Japan drastically scales back greenhouse gas reduction target

Japan drastically scales back greenhouse gas reduction target

TOKYO - Japan said Friday it was dramatically scaling back its greenhouse gas reduction target after the Fukushima nuclear accident forced the country to turn to fossil-fuel burning energy sources, a move denounced by climate campaigners.

Tokyo said the new target for 2020 - 3.8 per cent below 2005 levels - replaces an ambitious goal to slash emissions by one-quarter from 1990 levels.

The new target, which accounts for idling the country's nuclear reactors after the worst atomic accident in a generation, represents about a three per cent rise over levels in 1990, the base year for the Kyoto Protocol, according to the environment ministry.

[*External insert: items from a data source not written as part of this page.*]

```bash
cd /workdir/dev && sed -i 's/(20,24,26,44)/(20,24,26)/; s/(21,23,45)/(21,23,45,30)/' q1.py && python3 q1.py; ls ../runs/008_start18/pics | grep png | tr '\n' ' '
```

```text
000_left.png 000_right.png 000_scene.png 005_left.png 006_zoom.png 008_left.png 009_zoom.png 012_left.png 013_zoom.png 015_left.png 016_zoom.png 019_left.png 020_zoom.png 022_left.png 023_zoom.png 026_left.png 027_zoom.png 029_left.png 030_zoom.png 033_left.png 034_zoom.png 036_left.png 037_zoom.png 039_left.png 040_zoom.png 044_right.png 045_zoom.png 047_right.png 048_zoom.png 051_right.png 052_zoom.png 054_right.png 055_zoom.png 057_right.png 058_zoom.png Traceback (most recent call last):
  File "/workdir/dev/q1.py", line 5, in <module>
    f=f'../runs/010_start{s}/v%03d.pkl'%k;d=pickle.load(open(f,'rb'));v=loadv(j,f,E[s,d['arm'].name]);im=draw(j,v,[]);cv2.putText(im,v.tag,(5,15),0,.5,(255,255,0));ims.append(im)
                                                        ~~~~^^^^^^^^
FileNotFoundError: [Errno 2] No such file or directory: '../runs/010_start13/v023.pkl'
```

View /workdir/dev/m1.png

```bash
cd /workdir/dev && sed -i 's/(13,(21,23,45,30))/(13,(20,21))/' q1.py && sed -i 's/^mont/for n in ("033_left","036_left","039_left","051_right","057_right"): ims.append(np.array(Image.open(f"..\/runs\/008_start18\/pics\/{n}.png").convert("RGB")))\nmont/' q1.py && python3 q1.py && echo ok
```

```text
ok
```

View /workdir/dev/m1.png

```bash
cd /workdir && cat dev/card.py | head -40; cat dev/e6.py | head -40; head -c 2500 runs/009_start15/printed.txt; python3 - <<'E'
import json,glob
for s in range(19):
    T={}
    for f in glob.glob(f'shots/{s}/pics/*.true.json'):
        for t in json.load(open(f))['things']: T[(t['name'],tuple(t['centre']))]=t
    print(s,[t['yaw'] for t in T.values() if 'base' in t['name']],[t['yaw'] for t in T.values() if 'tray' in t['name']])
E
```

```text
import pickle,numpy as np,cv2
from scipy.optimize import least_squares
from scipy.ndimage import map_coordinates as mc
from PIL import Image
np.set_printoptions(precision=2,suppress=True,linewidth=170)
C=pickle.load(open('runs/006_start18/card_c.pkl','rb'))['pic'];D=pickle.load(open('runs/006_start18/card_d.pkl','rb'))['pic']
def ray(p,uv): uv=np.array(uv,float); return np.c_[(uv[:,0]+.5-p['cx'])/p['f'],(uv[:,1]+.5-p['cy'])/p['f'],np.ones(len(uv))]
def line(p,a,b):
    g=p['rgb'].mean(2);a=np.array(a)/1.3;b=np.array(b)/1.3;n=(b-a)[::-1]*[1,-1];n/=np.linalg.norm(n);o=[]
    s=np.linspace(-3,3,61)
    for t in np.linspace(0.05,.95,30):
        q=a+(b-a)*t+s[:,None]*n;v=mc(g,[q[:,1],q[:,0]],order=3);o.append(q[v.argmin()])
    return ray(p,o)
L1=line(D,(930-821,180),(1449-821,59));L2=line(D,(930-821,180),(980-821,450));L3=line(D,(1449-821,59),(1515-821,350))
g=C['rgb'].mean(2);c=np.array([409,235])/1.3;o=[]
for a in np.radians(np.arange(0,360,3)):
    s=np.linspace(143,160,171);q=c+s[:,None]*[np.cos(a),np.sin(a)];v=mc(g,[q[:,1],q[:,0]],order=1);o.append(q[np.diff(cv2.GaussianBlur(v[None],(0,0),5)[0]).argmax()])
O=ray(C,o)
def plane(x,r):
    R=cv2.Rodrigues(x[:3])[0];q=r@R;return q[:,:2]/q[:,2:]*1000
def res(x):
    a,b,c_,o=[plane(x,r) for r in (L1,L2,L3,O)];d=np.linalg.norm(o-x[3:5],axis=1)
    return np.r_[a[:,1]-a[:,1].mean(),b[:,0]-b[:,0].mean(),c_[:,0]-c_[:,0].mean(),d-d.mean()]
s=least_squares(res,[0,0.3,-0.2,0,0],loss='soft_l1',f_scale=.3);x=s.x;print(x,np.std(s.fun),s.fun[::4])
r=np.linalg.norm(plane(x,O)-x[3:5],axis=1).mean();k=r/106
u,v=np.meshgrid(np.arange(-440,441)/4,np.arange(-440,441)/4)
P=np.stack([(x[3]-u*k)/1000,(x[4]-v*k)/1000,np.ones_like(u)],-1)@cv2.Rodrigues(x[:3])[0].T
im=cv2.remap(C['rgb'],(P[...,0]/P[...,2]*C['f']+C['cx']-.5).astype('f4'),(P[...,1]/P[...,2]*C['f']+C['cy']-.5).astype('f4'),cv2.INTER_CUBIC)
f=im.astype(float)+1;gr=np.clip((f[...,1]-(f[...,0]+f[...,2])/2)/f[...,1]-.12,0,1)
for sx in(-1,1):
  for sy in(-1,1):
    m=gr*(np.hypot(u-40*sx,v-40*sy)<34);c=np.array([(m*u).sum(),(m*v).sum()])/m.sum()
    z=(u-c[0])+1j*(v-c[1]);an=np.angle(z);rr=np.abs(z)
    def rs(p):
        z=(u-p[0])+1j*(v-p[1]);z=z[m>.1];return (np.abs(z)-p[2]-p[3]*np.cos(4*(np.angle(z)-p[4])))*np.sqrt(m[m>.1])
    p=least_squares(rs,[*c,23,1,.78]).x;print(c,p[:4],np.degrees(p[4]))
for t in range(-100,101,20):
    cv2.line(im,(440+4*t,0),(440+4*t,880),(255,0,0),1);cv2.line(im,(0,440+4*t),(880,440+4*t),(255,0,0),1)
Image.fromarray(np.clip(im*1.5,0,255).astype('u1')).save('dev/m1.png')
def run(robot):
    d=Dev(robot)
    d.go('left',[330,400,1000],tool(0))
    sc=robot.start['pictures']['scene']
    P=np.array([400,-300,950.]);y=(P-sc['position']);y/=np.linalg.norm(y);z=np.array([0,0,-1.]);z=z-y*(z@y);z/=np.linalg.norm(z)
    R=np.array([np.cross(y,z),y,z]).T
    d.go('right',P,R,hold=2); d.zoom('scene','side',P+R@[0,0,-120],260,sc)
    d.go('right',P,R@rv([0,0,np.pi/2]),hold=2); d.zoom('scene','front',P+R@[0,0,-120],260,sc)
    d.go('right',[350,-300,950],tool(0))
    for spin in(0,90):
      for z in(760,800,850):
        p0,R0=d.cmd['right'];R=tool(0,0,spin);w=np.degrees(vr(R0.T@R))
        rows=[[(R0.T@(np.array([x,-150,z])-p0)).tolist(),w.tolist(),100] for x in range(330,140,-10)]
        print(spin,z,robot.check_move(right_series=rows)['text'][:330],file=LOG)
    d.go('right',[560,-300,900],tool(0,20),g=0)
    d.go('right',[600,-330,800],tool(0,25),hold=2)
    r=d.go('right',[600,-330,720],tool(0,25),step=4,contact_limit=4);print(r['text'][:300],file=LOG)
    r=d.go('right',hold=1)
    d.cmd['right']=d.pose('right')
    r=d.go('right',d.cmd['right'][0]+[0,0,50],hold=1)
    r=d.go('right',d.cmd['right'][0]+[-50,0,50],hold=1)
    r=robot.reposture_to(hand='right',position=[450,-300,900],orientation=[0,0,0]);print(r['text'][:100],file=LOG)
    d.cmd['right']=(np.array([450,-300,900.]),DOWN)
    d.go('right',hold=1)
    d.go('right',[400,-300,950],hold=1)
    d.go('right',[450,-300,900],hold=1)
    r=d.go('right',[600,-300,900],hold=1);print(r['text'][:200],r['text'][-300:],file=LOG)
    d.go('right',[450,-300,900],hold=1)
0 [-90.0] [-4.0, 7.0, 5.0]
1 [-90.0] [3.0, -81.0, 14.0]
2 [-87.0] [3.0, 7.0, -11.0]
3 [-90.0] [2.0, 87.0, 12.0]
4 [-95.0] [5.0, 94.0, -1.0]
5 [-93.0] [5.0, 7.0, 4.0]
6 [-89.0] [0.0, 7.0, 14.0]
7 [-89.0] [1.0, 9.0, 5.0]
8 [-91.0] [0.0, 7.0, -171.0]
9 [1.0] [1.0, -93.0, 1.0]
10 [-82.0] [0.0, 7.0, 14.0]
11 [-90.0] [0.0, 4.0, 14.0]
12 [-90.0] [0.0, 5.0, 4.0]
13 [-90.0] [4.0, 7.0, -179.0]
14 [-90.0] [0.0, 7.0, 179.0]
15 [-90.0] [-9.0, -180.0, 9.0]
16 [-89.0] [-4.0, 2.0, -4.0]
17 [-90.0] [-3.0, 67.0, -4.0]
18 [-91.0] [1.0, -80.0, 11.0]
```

Chief Cabinet Secretary Yoshihide Suga, the government's top spokesman, said the earlier target set in 2009 by a centre-left government under then-prime minister Yukio Hatoyama was never realistic.

"Our government has been saying... that the 25 per cent reduction target was totally unfounded and wasn't feasible," he told reporters in Tokyo.

The previous target had almost no road map for achieving the goal outside of increasing Japan's dependence on now-shuttered nuclear power, Tokyo said, calling its new blueprint "an aggressive diplomatic strategy on climate change".

Hatoyama had said the nation would slash its carbon emissions provided other major polluters such as China and the United States also made sharp reductions.

Japanese environment minister Nobuteru Ishihara is expected to announce the new target next week at a 12-day UN climate conference in Warsaw which kicked off on Monday.

"This is Japan's new international commitment,... which will be registered at the United Nations," a foreign ministry official said Friday.

He added that the target was "temporary" given Tokyo's desire to switch on idled nuclear reactors, an idea that has been met with strong public resistance.

The earthquake and tsunami of March 2011 sent reactors at the Fukushima nuclear plant into meltdown and generated widespread distrust of a technology previously relied on to provide around a third of Japan's electricity.

Prime Minister Shinzo Abe's business-friendly Liberal Democratic Party ousted the Democratic Party in December 2012 elections after pledging to review the emissions cut target in light of the post-Fukushima switch to fossil fuels.

The move has sent Japan's energy bills soaring and set down a new challenge for efforts to cut greenhouse-gas emissions.

New target could set off 'race to the bottom'

Conservation groups condemned the pullback on Japan's commitments, saying it could dent progress at the UN climate talks in Poland.

Tokyo's new target "is absolutely unacceptable as it makes light of its (2009) international pledge", Greenpeace said.

"It is possible to realise both an exit from nuclear power and a reduction in greenhouse gas emissions.

"The government has establish a clear target and roadmap to prompt the introduction of natural energy and spreading of energy-efficiency technology," it added.

Environmental group WWF said the move "could have a devastating impact on the tone of discussions... in Warsaw".

"It could further accelerate the race to the bottom among other developed countries when the world needs decisive and immediate actions to 'raise' ambition, not to 'lower' ambition."

Abe's administration has announced plans for big investments in so-called green energy, such as wind and solar power, to help make up the power gap left by its zero-nuclear status.

But such technology currently makes up a tiny part of Japan's energy mix.

Separately, the foreign ministry confirmed that Tokyo would pledge about one-third of the expected US$35 billion in aid that developing nations were expected to ask for to battle climate change over the next few years.

The climate talks in Warsaw are aimed at setting a timetable and agreeing steps towards a global and binding agreement on climate change to be signed in Paris in 2015 and enter into force in 2020.

That pact would for the first time bind all the world's nations - including China and the United States, the number one and number two nations in size of emissions - to measurable targets for curbing greenhouse gas emissions blamed for global warming.